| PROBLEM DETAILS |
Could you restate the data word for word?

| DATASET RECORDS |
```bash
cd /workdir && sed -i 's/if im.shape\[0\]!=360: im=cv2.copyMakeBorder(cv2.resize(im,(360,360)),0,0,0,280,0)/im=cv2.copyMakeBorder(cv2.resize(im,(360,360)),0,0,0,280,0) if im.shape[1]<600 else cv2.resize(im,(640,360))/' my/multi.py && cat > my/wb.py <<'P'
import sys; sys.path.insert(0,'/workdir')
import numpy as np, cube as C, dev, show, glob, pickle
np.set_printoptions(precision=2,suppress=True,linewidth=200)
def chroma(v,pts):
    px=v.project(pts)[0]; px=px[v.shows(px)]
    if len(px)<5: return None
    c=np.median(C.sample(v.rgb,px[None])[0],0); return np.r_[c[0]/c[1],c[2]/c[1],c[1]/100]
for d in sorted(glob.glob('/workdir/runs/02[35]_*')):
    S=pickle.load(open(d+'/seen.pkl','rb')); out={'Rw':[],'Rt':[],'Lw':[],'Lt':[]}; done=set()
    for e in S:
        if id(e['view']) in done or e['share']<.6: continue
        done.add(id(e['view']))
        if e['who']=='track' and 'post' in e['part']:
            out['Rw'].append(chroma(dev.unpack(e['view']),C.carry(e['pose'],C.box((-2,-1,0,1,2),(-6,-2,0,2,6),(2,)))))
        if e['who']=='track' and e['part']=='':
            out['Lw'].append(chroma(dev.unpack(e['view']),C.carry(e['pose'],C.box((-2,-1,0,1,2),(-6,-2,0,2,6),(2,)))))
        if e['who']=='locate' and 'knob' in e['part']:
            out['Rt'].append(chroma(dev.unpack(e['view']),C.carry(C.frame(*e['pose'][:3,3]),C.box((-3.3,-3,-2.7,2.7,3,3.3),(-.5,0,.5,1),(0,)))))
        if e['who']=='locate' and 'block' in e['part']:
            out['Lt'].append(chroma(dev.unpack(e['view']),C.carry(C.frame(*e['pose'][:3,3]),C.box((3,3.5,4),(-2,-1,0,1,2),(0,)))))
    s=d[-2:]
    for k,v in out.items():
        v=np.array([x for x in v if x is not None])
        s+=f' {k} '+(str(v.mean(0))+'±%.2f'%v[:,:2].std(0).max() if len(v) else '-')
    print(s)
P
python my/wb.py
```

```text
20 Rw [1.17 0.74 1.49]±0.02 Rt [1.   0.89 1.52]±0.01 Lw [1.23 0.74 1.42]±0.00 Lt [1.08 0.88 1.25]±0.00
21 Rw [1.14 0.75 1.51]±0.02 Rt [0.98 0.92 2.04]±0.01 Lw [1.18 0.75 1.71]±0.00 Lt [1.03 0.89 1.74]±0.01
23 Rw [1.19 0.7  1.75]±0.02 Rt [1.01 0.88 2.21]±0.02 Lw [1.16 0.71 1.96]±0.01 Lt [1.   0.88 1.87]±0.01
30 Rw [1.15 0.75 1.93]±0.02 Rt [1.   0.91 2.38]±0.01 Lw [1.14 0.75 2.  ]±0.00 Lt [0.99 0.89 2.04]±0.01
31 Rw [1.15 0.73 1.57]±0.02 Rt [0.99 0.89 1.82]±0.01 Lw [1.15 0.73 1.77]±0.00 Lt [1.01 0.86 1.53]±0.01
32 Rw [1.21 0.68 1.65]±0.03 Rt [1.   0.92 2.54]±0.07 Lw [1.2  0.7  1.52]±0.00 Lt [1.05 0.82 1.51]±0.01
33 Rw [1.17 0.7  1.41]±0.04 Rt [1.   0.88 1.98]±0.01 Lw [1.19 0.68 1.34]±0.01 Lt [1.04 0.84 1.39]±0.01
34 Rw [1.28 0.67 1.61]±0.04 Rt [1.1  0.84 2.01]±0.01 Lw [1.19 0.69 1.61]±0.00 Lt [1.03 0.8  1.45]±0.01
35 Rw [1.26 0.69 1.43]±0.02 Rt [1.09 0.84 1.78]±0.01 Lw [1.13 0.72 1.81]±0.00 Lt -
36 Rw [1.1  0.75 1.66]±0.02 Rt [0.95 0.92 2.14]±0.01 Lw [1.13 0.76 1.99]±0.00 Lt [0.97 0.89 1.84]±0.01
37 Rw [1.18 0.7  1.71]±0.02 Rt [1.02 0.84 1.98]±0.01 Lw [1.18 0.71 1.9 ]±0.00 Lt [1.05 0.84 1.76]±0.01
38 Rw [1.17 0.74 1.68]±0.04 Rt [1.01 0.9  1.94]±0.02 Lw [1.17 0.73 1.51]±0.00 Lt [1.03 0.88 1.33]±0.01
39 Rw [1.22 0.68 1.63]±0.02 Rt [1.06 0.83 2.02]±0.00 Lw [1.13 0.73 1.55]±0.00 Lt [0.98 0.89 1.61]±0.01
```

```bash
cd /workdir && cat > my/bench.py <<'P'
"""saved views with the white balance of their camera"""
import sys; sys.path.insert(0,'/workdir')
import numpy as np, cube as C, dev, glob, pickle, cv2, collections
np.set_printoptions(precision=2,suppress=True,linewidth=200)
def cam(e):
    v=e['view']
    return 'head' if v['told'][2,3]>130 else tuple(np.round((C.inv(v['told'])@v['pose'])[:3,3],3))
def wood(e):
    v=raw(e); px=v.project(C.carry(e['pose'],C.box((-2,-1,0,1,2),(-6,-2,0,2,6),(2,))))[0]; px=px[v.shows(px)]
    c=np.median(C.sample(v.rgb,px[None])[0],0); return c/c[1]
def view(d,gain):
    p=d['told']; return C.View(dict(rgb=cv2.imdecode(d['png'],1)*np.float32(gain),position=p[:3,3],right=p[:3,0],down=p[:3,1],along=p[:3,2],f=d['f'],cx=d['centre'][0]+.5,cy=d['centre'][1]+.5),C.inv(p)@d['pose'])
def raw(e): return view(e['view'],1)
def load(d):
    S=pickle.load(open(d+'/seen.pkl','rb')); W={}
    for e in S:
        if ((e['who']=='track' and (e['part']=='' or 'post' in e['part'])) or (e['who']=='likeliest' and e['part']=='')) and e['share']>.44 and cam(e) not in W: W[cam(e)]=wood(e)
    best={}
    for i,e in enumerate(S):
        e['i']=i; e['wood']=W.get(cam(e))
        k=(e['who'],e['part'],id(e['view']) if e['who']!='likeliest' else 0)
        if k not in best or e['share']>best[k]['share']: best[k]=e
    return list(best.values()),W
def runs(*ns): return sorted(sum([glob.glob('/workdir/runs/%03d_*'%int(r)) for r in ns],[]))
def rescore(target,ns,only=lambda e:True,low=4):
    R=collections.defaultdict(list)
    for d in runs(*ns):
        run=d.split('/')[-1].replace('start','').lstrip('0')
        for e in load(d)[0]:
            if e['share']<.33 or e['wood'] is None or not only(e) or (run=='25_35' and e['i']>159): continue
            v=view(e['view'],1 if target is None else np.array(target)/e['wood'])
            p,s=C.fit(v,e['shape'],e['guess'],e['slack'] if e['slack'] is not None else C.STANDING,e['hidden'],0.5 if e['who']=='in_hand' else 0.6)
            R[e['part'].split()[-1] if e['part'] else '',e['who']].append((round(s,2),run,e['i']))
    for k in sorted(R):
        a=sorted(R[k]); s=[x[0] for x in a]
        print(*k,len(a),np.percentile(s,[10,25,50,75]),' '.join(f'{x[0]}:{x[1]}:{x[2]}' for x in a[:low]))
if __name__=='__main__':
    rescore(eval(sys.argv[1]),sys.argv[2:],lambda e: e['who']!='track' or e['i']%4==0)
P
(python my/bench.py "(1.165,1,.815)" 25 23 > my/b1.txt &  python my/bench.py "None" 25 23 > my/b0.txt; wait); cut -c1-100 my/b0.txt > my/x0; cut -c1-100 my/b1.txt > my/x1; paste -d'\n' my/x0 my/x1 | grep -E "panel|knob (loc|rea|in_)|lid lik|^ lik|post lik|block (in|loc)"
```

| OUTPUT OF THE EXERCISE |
```bash
cd /workdir && sed -i 's/if im.shape\[0\]!=360: im=cv2.copyMakeBorder(cv2.resize(im,(360,360)),0,0,0,280,0)/im=cv2.copyMakeBorder(cv2.resize(im,(360,360)),0,0,0,280,0) if im.shape[1]<600 else cv2.resize(im,(640,360))/' my/multi.py && cat > my/wb.py <<'P'
import sys; sys.path.insert(0,'/workdir')
import numpy as np, cube as C, dev, show, glob, pickle
np.set_printoptions(precision=2,suppress=True,linewidth=200)
def chroma(v,pts):
    px=v.project(pts)[0]; px=px[v.shows(px)]
    if len(px)<5: return None
    c=np.median(C.sample(v.rgb,px[None])[0],0); return np.r_[c[0]/c[1],c[2]/c[1],c[1]/100]
for d in sorted(glob.glob('/workdir/runs/02[35]_*')):
    S=pickle.load(open(d+'/seen.pkl','rb')); out={'Rw':[],'Rt':[],'Lw':[],'Lt':[]}; done=set()
    for e in S:
        if id(e['view']) in done or e['share']<.6: continue
        done.add(id(e['view']))
        if e['who']=='track' and 'post' in e['part']:
            out['Rw'].append(chroma(dev.unpack(e['view']),C.carry(e['pose'],C.box((-2,-1,0,1,2),(-6,-2,0,2,6),(2,)))))
        if e['who']=='track' and e['part']=='':
            out['Lw'].append(chroma(dev.unpack(e['view']),C.carry(e['pose'],C.box((-2,-1,0,1,2),(-6,-2,0,2,6),(2,)))))
        if e['who']=='locate' and 'knob' in e['part']:
            out['Rt'].append(chroma(dev.unpack(e['view']),C.carry(C.frame(*e['pose'][:3,3]),C.box((-3.3,-3,-2.7,2.7,3,3.3),(-.5,0,.5,1),(0,)))))
        if e['who']=='locate' and 'block' in e['part']:
            out['Lt'].append(chroma(dev.unpack(e['view']),C.carry(C.frame(*e['pose'][:3,3]),C.box((3,3.5,4),(-2,-1,0,1,2),(0,)))))
    s=d[-2:]
    for k,v in out.items():
        v=np.array([x for x in v if x is not None])
        s+=f' {k} '+(str(v.mean(0))+'±%.2f'%v[:,:2].std(0).max() if len(v) else '-')
    print(s)
P
python my/wb.py
```

```text
20 Rw [1.17 0.74 1.49]±0.02 Rt [1.   0.89 1.52]±0.01 Lw [1.23 0.74 1.42]±0.00 Lt [1.08 0.88 1.25]±0.00
21 Rw [1.14 0.75 1.51]±0.02 Rt [0.98 0.92 2.04]±0.01 Lw [1.18 0.75 1.71]±0.00 Lt [1.03 0.89 1.74]±0.01
23 Rw [1.19 0.7  1.75]±0.02 Rt [1.01 0.88 2.21]±0.02 Lw [1.16 0.71 1.96]±0.01 Lt [1.   0.88 1.87]±0.01
30 Rw [1.15 0.75 1.93]±0.02 Rt [1.   0.91 2.38]±0.01 Lw [1.14 0.75 2.  ]±0.00 Lt [0.99 0.89 2.04]±0.01
31 Rw [1.15 0.73 1.57]±0.02 Rt [0.99 0.89 1.82]±0.01 Lw [1.15 0.73 1.77]±0.00 Lt [1.01 0.86 1.53]±0.01
32 Rw [1.21 0.68 1.65]±0.03 Rt [1.   0.92 2.54]±0.07 Lw [1.2  0.7  1.52]±0.00 Lt [1.05 0.82 1.51]±0.01
33 Rw [1.17 0.7  1.41]±0.04 Rt [1.   0.88 1.98]±0.01 Lw [1.19 0.68 1.34]±0.01 Lt [1.04 0.84 1.39]±0.01
34 Rw [1.28 0.67 1.61]±0.04 Rt [1.1  0.84 2.01]±0.01 Lw [1.19 0.69 1.61]±0.00 Lt [1.03 0.8  1.45]±0.01
35 Rw [1.26 0.69 1.43]±0.02 Rt [1.09 0.84 1.78]±0.01 Lw [1.13 0.72 1.81]±0.00 Lt -
36 Rw [1.1  0.75 1.66]±0.02 Rt [0.95 0.92 2.14]±0.01 Lw [1.13 0.76 1.99]±0.00 Lt [0.97 0.89 1.84]±0.01
37 Rw [1.18 0.7  1.71]±0.02 Rt [1.02 0.84 1.98]±0.01 Lw [1.18 0.71 1.9 ]±0.00 Lt [1.05 0.84 1.76]±0.01
38 Rw [1.17 0.74 1.68]±0.04 Rt [1.01 0.9  1.94]±0.02 Lw [1.17 0.73 1.51]±0.00 Lt [1.03 0.88 1.33]±0.01
39 Rw [1.22 0.68 1.63]±0.02 Rt [1.06 0.83 2.02]±0.00 Lw [1.13 0.73 1.55]±0.00 Lt [0.98 0.89 1.61]±0.01
```

```bash
cd /workdir && cat > my/bench.py <<'P'
"""saved views with the white balance of their camera"""
import sys; sys.path.insert(0,'/workdir')
import numpy as np, cube as C, dev, glob, pickle, cv2, collections
np.set_printoptions(precision=2,suppress=True,linewidth=200)
def cam(e):
    v=e['view']
    return 'head' if v['told'][2,3]>130 else tuple(np.round((C.inv(v['told'])@v['pose'])[:3,3],3))
def wood(e):
    v=raw(e); px=v.project(C.carry(e['pose'],C.box((-2,-1,0,1,2),(-6,-2,0,2,6),(2,))))[0]; px=px[v.shows(px)]
    c=np.median(C.sample(v.rgb,px[None])[0],0); return c/c[1]
def view(d,gain):
    p=d['told']; return C.View(dict(rgb=cv2.imdecode(d['png'],1)*np.float32(gain),position=p[:3,3],right=p[:3,0],down=p[:3,1],along=p[:3,2],f=d['f'],cx=d['centre'][0]+.5,cy=d['centre'][1]+.5),C.inv(p)@d['pose'])
def raw(e): return view(e['view'],1)
def load(d):
    S=pickle.load(open(d+'/seen.pkl','rb')); W={}
    for e in S:
        if ((e['who']=='track' and (e['part']=='' or 'post' in e['part'])) or (e['who']=='likeliest' and e['part']=='')) and e['share']>.44 and cam(e) not in W: W[cam(e)]=wood(e)
    best={}
    for i,e in enumerate(S):
        e['i']=i; e['wood']=W.get(cam(e))
        k=(e['who'],e['part'],id(e['view']) if e['who']!='likeliest' else 0)
        if k not in best or e['share']>best[k]['share']: best[k]=e
    return list(best.values()),W
def runs(*ns): return sorted(sum([glob.glob('/workdir/runs/%03d_*'%int(r)) for r in ns],[]))
def rescore(target,ns,only=lambda e:True,low=4):
    R=collections.defaultdict(list)
    for d in runs(*ns):
        run=d.split('/')[-1].replace('start','').lstrip('0')
        for e in load(d)[0]:
            if e['share']<.33 or e['wood'] is None or not only(e) or (run=='25_35' and e['i']>159): continue
            v=view(e['view'],1 if target is None else np.array(target)/e['wood'])
            p,s=C.fit(v,e['shape'],e['guess'],e['slack'] if e['slack'] is not None else C.STANDING,e['hidden'],0.5 if e['who']=='in_hand' else 0.6)
            R[e['part'].split()[-1] if e['part'] else '',e['who']].append((round(s,2),run,e['i']))
    for k in sorted(R):
        a=sorted(R[k]); s=[x[0] for x in a]
        print(*k,len(a),np.percentile(s,[10,25,50,75]),' '.join(f'{x[0]}:{x[1]}:{x[2]}' for x in a[:low]))
if __name__=='__main__':
    rescore(eval(sys.argv[1]),sys.argv[2:],lambda e: e['who']!='track' or e['i']%4==0)
P
(python my/bench.py "(1.165,1,.815)" 25 23 > my/b1.txt &  python my/bench.py "None" 25 23 > my/b0.txt; wait); cut -c1-100 my/b0.txt > my/x0; cut -c1-100 my/b1.txt > my/x1; paste -d'\n' my/x0 my/x1 | grep -E "panel|knob (loc|rea|in_)|lid lik|^ lik|post lik|block (in|loc)"
```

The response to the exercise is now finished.